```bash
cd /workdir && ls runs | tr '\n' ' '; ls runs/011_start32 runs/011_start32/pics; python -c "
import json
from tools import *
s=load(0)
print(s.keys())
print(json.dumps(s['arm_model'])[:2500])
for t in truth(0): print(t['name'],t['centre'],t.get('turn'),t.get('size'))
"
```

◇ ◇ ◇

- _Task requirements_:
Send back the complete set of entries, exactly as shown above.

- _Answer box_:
```bash
cd /workdir && ls runs | tr '\n' ' '; ls runs/011_start32 runs/011_start32/pics; python -c "
import json
from tools import *
s=load(0)
print(s.keys())
print(json.dumps(s['arm_model'])[:2500])
for t in truth(0): print(t['name'],t['centre'],t.get('turn'),t.get('size'))
"
```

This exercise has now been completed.